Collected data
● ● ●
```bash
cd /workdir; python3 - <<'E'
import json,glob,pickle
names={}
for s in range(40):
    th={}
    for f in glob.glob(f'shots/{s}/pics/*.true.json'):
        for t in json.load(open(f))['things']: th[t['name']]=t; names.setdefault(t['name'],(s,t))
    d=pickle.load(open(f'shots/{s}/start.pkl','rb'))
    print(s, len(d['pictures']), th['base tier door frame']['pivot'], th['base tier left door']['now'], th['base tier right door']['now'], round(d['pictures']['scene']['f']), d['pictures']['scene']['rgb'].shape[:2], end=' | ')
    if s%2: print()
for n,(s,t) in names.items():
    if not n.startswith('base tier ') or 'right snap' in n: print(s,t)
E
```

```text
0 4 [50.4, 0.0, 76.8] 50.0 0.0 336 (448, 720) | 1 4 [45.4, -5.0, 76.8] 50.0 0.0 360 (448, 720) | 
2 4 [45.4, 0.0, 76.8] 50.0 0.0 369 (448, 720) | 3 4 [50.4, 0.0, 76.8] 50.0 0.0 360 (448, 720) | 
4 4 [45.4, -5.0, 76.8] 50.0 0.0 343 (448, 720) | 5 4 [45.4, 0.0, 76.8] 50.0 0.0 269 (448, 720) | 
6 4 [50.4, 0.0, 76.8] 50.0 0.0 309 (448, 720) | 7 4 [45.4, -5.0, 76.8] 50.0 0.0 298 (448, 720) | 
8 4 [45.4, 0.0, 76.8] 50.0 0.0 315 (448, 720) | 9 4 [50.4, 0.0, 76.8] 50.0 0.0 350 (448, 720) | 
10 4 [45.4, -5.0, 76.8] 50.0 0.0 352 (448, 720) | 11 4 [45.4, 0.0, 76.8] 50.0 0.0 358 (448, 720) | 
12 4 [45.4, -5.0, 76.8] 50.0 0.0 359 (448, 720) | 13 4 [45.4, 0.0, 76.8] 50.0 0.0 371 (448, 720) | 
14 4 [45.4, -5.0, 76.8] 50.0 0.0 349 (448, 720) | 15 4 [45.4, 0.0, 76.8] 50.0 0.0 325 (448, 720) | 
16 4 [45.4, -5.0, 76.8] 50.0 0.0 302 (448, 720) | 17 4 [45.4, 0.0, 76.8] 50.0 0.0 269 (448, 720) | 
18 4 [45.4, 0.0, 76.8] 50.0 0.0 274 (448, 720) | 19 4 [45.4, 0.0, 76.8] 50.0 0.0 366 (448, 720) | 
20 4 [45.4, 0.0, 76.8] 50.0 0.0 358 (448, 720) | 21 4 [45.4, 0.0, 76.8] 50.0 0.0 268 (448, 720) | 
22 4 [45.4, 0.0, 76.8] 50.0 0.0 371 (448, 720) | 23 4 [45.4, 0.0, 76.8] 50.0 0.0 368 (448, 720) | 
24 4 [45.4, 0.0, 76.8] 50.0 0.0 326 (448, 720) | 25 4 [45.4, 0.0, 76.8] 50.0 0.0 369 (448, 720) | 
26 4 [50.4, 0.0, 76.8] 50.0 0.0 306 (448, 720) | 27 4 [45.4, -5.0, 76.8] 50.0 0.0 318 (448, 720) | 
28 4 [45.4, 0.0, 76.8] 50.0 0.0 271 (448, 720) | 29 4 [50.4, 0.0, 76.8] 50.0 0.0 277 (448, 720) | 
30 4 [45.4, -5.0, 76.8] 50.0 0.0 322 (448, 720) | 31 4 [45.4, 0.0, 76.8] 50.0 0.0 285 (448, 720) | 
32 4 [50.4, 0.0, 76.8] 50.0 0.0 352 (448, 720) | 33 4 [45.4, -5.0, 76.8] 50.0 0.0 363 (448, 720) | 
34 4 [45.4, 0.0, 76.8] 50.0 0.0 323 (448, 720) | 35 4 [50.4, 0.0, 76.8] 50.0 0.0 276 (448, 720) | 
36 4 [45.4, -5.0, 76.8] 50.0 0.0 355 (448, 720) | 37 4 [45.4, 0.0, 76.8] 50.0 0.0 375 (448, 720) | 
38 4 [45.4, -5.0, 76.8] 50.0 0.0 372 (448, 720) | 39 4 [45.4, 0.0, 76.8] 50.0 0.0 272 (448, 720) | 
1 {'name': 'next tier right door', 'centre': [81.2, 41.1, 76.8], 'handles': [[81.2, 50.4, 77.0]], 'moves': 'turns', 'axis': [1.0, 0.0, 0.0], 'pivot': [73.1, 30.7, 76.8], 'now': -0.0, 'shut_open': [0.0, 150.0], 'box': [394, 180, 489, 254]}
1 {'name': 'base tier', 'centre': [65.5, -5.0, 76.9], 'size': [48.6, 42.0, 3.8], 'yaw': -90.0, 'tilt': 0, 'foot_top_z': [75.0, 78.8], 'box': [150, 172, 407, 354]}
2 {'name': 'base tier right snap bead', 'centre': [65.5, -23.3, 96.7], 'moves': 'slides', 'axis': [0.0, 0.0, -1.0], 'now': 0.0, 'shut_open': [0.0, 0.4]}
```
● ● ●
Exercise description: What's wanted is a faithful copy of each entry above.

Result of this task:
```bash
cd /workdir; python3 - <<'E'
import json,glob,pickle
names={}
for s in range(40):
    th={}
    for f in glob.glob(f'shots/{s}/pics/*.true.json'):
        for t in json.load(open(f))['things']: th[t['name']]=t; names.setdefault(t['name'],(s,t))
    d=pickle.load(open(f'shots/{s}/start.pkl','rb'))
    print(s, len(d['pictures']), th['base tier door frame']['pivot'], th['base tier left door']['now'], th['base tier right door']['now'], round(d['pictures']['scene']['f']), d['pictures']['scene']['rgb'].shape[:2], end=' | ')
    if s%2: print()
for n,(s,t) in names.items():
    if not n.startswith('base tier ') or 'right snap' in n: print(s,t)
E
```

```text
0 4 [50.4, 0.0, 76.8] 50.0 0.0 336 (448, 720) | 1 4 [45.4, -5.0, 76.8] 50.0 0.0 360 (448, 720) | 
2 4 [45.4, 0.0, 76.8] 50.0 0.0 369 (448, 720) | 3 4 [50.4, 0.0, 76.8] 50.0 0.0 360 (448, 720) | 
4 4 [45.4, -5.0, 76.8] 50.0 0.0 343 (448, 720) | 5 4 [45.4, 0.0, 76.8] 50.0 0.0 269 (448, 720) | 
6 4 [50.4, 0.0, 76.8] 50.0 0.0 309 (448, 720) | 7 4 [45.4, -5.0, 76.8] 50.0 0.0 298 (448, 720) | 
8 4 [45.4, 0.0, 76.8] 50.0 0.0 315 (448, 720) | 9 4 [50.4, 0.0, 76.8] 50.0 0.0 350 (448, 720) | 
10 4 [45.4, -5.0, 76.8] 50.0 0.0 352 (448, 720) | 11 4 [45.4, 0.0, 76.8] 50.0 0.0 358 (448, 720) | 
12 4 [45.4, -5.0, 76.8] 50.0 0.0 359 (448, 720) | 13 4 [45.4, 0.0, 76.8] 50.0 0.0 371 (448, 720) | 
14 4 [45.4, -5.0, 76.8] 50.0 0.0 349 (448, 720) | 15 4 [45.4, 0.0, 76.8] 50.0 0.0 325 (448, 720) | 
16 4 [45.4, -5.0, 76.8] 50.0 0.0 302 (448, 720) | 17 4 [45.4, 0.0, 76.8] 50.0 0.0 269 (448, 720) | 
18 4 [45.4, 0.0, 76.8] 50.0 0.0 274 (448, 720) | 19 4 [45.4, 0.0, 76.8] 50.0 0.0 366 (448, 720) | 
20 4 [45.4, 0.0, 76.8] 50.0 0.0 358 (448, 720) | 21 4 [45.4, 0.0, 76.8] 50.0 0.0 268 (448, 720) | 
22 4 [45.4, 0.0, 76.8] 50.0 0.0 371 (448, 720) | 23 4 [45.4, 0.0, 76.8] 50.0 0.0 368 (448, 720) | 
24 4 [45.4, 0.0, 76.8] 50.0 0.0 326 (448, 720) | 25 4 [45.4, 0.0, 76.8] 50.0 0.0 369 (448, 720) | 
26 4 [50.4, 0.0, 76.8] 50.0 0.0 306 (448, 720) | 27 4 [45.4, -5.0, 76.8] 50.0 0.0 318 (448, 720) | 
28 4 [45.4, 0.0, 76.8] 50.0 0.0 271 (448, 720) | 29 4 [50.4, 0.0, 76.8] 50.0 0.0 277 (448, 720) | 
30 4 [45.4, -5.0, 76.8] 50.0 0.0 322 (448, 720) | 31 4 [45.4, 0.0, 76.8] 50.0 0.0 285 (448, 720) | 
32 4 [50.4, 0.0, 76.8] 50.0 0.0 352 (448, 720) | 33 4 [45.4, -5.0, 76.8] 50.0 0.0 363 (448, 720) | 
34 4 [45.4, 0.0, 76.8] 50.0 0.0 323 (448, 720) | 35 4 [50.4, 0.0, 76.8] 50.0 0.0 276 (448, 720) | 
36 4 [45.4, -5.0, 76.8] 50.0 0.0 355 (448, 720) | 37 4 [45.4, 0.0, 76.8] 50.0 0.0 375 (448, 720) | 
38 4 [45.4, -5.0, 76.8] 50.0 0.0 372 (448, 720) | 39 4 [45.4, 0.0, 76.8] 50.0 0.0 272 (448, 720) | 
1 {'name': 'next tier right door', 'centre': [81.2, 41.1, 76.8], 'handles': [[81.2, 50.4, 77.0]], 'moves': 'turns', 'axis': [1.0, 0.0, 0.0], 'pivot': [73.1, 30.7, 76.8], 'now': -0.0, 'shut_open': [0.0, 150.0], 'box': [394, 180, 489, 254]}
1 {'name': 'base tier', 'centre': [65.5, -5.0, 76.9], 'size': [48.6, 42.0, 3.8], 'yaw': -90.0, 'tilt': 0, 'foot_top_z': [75.0, 78.8], 'box': [150, 172, 407, 354]}
2 {'name': 'base tier right snap bead', 'centre': [65.5, -23.3, 96.7], 'moves': 'slides', 'axis': [0.0, 0.0, -1.0], 'now': 0.0, 'shut_open': [0.0, 0.4]}
```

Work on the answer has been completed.